生物发光成像在癌症和其他疾病的临床前研究中的日常实践在过去的几十年里发生了变化；然而，在阿尔茨海默病（AD）的临床前研究中，几乎没有应用生物发光成像。在本文中，我们证明了生物发光成像可以用于报告体内淀粉样 β（Aβ）物种的水平。我们假设，新发现的荧光素酶底物AkaLumine可以与Aβ聚集物和斑块结合。我们进一步推测Aβ聚集物/纤维/斑块可以被视为“功能性淀粉样物质”，具有储备功能，以固定和释放AkaLumine来控制生物发光强度，从而能够报告Aβ的水平。我们的假设通过体外溶液测试、脑组织和小鼠的模拟研究、AD小鼠的双光子成像和多光子成像以及使用AkaLuciferase（AkaLuc）对转基因AD小鼠进行病毒转导的体内生物发光成像得到了验证。结果与预期一致，与对照组相比，我们观察到Aβ组在早期时间点由于AkaLumine的储备而显示出较低的生物发光强度，而在后期时间点由于AkaLumine的释放而显示出较高的强度。最后，我们证明了这种方法可以用于监测AD的进展和已经研究过的γ-分泌酶抑制剂avagacestat的治疗效果。重要的是，在测试的AD小鼠中，体内生物发光信号与Aβ的负担之间建立了良好的相关性（R2 = 0.81）。我们相信我们的方法可以轻松地应用于日常成像实验，并具有改变临床前AD研究日常实践的巨大潜力。

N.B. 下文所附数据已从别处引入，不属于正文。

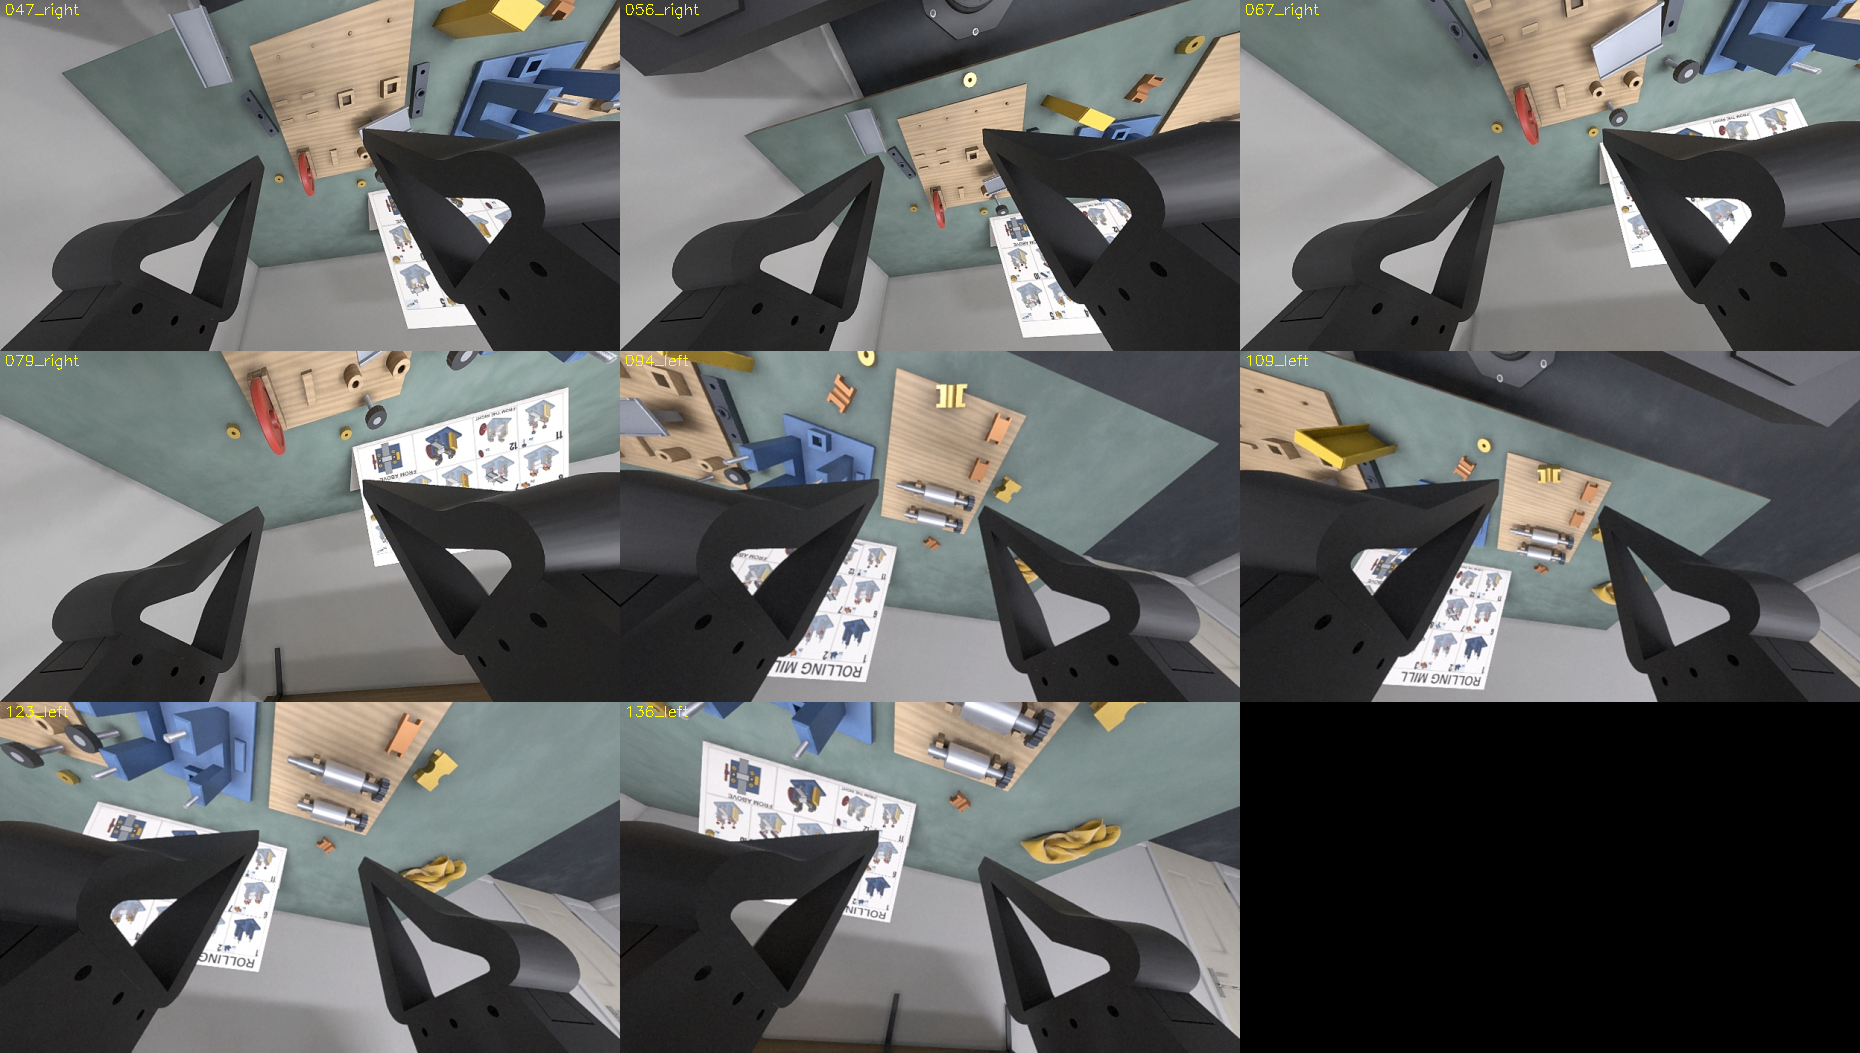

Bioluminescence imaging has changed the daily practice of preclinical research on cancer and other diseases over the last few decades; however, it has rarely been applied in preclinical research on Alzheimer's disease (AD). In this Article, we demonstrated that bioluminescence imaging could be used to report the levels of amyloid beta (Aβ) species in vivo. We hypothesized that AkaLumine, a newly discovered substrate for luciferase, could bind to Aβ aggregates and plaques. We further speculated that the Aβ aggregates/fibrils/plaques could be considered as "functional amyloids", which have a reservoir function to sequester and release AkaLumine to control the bioluminescence intensity, which could be used to report the levels of Aβs. Our hypotheses have been validated via in vitro solution tests, mimic studies with brain tissues and mice, two-photon imaging with AD mice, and in vivo bioluminescence imaging using transgenic AD mice that were virally transduced with AkaLuciferase (AkaLuc), a new luciferase that generates bioluminescence in the near-infrared window. As expected, compared to the control group, we observed that the Aβ group showed lower bioluminescence intensity due to AkaLumine sequestering at early time points, while higher intensity was due to AkaLumine releasing at later time points. Lastly, we demonstrated that this method could be used to monitor AD progression and the therapeutic effectiveness of avagacestat, a well-studied gamma-secretase inhibitor. Importantly, a good correlation (R2 = 0.81) was established between in vivo bioluminescence signals and Aβ burdens of the tested AD mice. We believe that our approach can be easily implemented into daily imaging experiments and has tremendous potential to change the daily practice of preclinical AD research.